Smart-Meter-Angebote wettbewerblicher Betreiber: Was ist zu tun?
In den vergangenen Wochen kam es im Kundenservice der N-ERGIE Netz GmbH vermehrt zu Anfragen von Kunden zum Thema Smart-Meter-Einbau. Viele waren durch den Brief eines wettbewerblichen Messstellenbetreibers verunsichert.
Im behördlich wirkenden Anschreiben eines Anbieters mit offiziell klingendem Namen wird der kostenlose Einbau eines intelligenten Stromzählers, eines sogenannten Smart Meters, versprochen und Handlungsdruck suggeriert. Wie ist damit umzugehen? Die N-ERGIE Netz GmbH ist der grundzuständige Messstellenbetreiber in Nürnberg und weiten Teilen Mittelfrankens und klärt auf.

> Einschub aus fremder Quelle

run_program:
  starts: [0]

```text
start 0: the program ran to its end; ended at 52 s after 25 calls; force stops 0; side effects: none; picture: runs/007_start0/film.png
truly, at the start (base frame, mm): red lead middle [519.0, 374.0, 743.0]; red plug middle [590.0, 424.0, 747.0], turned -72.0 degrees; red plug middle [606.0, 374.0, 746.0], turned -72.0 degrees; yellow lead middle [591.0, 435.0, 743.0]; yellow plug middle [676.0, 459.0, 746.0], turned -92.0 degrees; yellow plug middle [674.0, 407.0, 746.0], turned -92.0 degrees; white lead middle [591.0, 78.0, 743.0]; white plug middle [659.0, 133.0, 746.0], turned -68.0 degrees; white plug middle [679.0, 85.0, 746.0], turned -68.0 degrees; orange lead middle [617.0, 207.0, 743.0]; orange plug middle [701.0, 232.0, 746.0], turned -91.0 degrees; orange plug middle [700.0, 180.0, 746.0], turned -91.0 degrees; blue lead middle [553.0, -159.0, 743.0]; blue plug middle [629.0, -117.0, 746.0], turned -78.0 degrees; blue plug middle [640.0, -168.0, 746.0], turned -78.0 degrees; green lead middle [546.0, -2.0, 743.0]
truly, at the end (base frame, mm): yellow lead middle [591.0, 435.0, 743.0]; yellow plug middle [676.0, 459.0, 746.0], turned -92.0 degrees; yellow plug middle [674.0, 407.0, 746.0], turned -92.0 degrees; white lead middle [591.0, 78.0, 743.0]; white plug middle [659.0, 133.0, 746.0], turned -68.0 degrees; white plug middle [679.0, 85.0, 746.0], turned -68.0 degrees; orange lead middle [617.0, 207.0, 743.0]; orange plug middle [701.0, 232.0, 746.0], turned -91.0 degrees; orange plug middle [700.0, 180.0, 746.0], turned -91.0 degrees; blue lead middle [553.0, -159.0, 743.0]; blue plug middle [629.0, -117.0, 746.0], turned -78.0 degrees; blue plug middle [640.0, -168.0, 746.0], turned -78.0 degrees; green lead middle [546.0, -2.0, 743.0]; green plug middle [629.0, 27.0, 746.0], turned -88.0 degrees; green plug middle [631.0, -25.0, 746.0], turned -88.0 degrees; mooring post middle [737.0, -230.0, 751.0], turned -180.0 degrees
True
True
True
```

Verbraucherschutz übt Kritik
Die Verbraucherzentrale hat jüngst auf die massenhaft versandten Anschreiben von wettbewerblichen Messstellenbetreibern reagiert und weist darauf hin, dass Verbraucher keinerlei Handlungsdruck unterliegen.
Des Weiteren betont die Verbraucherzentrale, dass der Betrieb von intelligenten Stromzählern bei wettbewerblichen Messstellenbetreibern nicht reguliert ist. Das Entgelt darf damit höher liegen als bei den grundzuständigen Messstellenbetreibern, die sich strikt an Preisobergrenzen halten müssen.
Nicht automatisch günstiger
Zuständig für den – in der Regel kostenlosen – Einbau von intelligenten Stromzählern sind die regionalen Stadt- und Gemeindewerke, beziehungsweise die Netzbetreiber vor Ort. Verbraucher, die nicht auf den möglichst schnellen Einbau eines Smart Meters bestehen, können in aller Ruhe abwarten. Eine generelle Einbaupflicht über bestimmte Fälle hinaus besteht nicht.
Die N-ERGIE Netz GmbH rät deshalb, sich nicht unter Druck setzen zu lassen und beim Absender des Schreibens genau hinzusehen. Dasselbe gilt für die Konditionen: Hier sollte der individuelle Fall genau geprüft werden. Die Angebote von wettbewerblichen Messstellenbetreibern sind nicht automatisch günstiger.